Высшая ценность абстрактного познания состоит в его сообщаемости, что имеет огромное практическое значение в планировании деятельности, в передаче опыта, в систематизации накопленного знания: совместная деятельность возможна лишь при помощи разума. Но разум способен стать и помехой в индивидуальной деятельности, требующей мгновенных решений; например, при пении, фехтовании, метании стрел и т.п. рефлексия только мешает. Применение разума мешает и пониманию выражения лица, которое можно только почувствовать. То же можно сказать и об искусстве, в котором с помощью рефлексии достигают немногого; в области морали подлинная добродетель проистекает не из рефлексии, а из внутренней глубины воли, о чем речь пойдет ниже.

Область понятий, абстрактного мышления Шопенгауэр отдает науке, которая занята получением знания не отдельных предметов и явлений, а их рода или класса, стремясь полностью охватить предмет изучения. Наука идет от общего к частному, выявляя субординацию, координируя, классифицируя свой предмет, систематизируя познанное. Целью науки, утверждает Шопенгауэр, является не достоверность, к которой приводит созерцание, а облегчение знания приданием ему формы и связанная с этим возможность полноты знания.

Поэтому неверно распространенное мнение, что именно математика и логика являются науками в подлинном смысле слова. Они действительно в силу своей априорности дают достоверное знание, но не могут притязать на научность, которая заключается не в достоверности, а в систематической форме познания, основанной на переходе от общего к частному. Примем во внимание, что это было время активной классификации и размежевания естественных наук. В то же время в такой оценке скрыто предчувствие недостаточности позитивистского понимания науки, которое осознали русские философы в конце XIX века, в частности Вл. Соловьев.

Для науки, зависимой от созерцания с его чувственностью и рассудком, необходим посредник. Не доказанные суждения, не их доказательства, а те из них, которые непосредственно почерпнуты из созерцания, «представляют для науки то же, что солнце для мироздания; от них исходит весь свет, озаренные которым светятся и другие» (73. С. 199). Такого посредника Шопенгауэр называет, это (обратим внимание!) — способность суждения, которое он выделил, штудируя третью «Критику» Канта, где обосновывается истина первичных суждений, почерпнутых непосредственно из созерцания; именно способность суждения выявляет основы науки в массе реальных вещей, именно она способна перемещать познанное созерцательно в абстрактное познание.

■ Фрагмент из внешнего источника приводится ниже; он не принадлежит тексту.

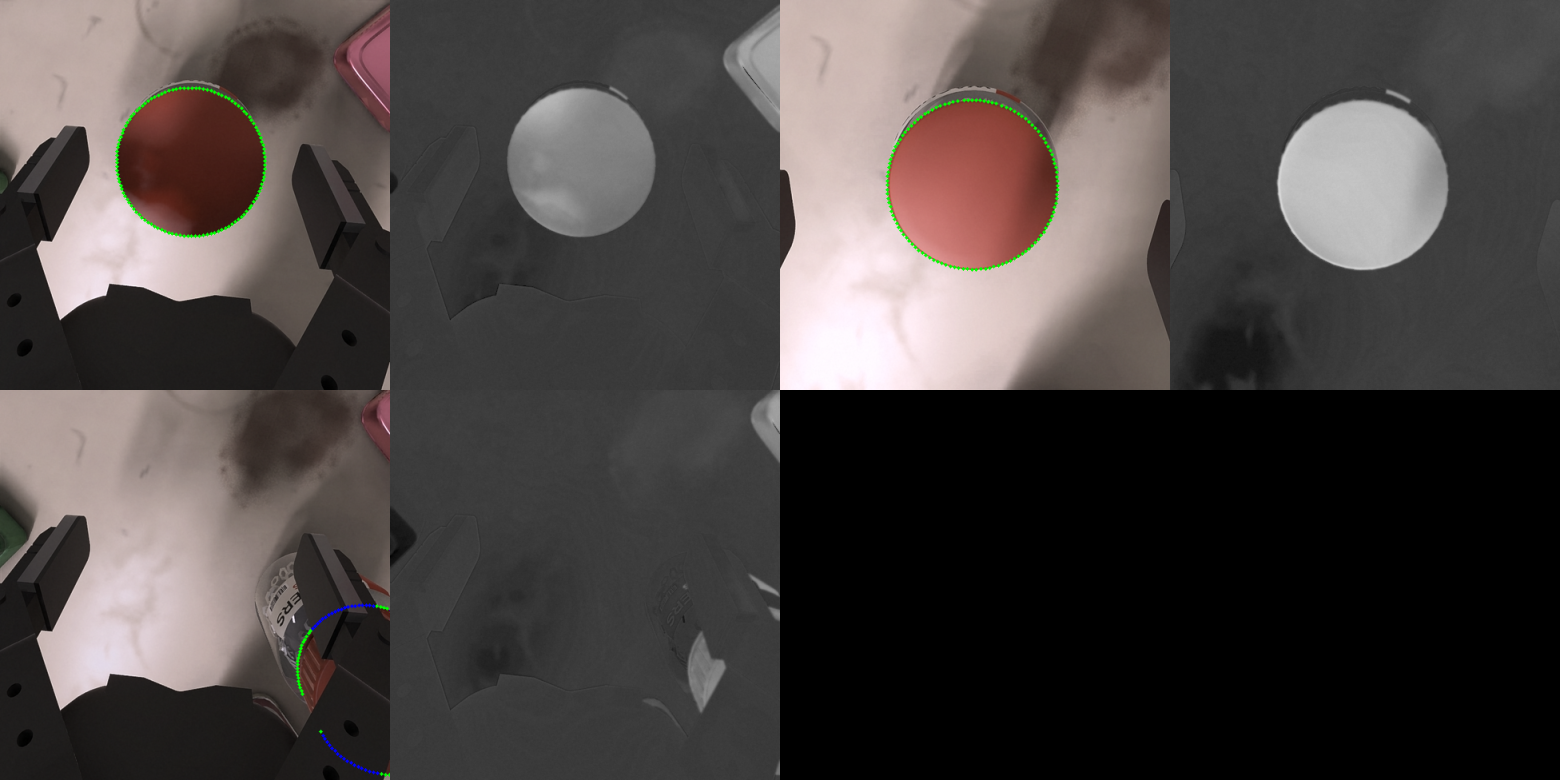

В «Критике способности суждения» Кант доказывал, что способность суждения, основанная на продуктивном воображении, служит связующим звеном между знанием и моралью, а не только между чувственным и рассудочным знанием. Кант, раскрывая таким образом содержание способности суждения, породнил три вида деятельности — науку, мораль и искусство. Переадресовывая функцию способности суждения в пределы науки и мышления, Шопенгауэр пока что сужает сферу ее действия, как это делал Кант в первой «Критике».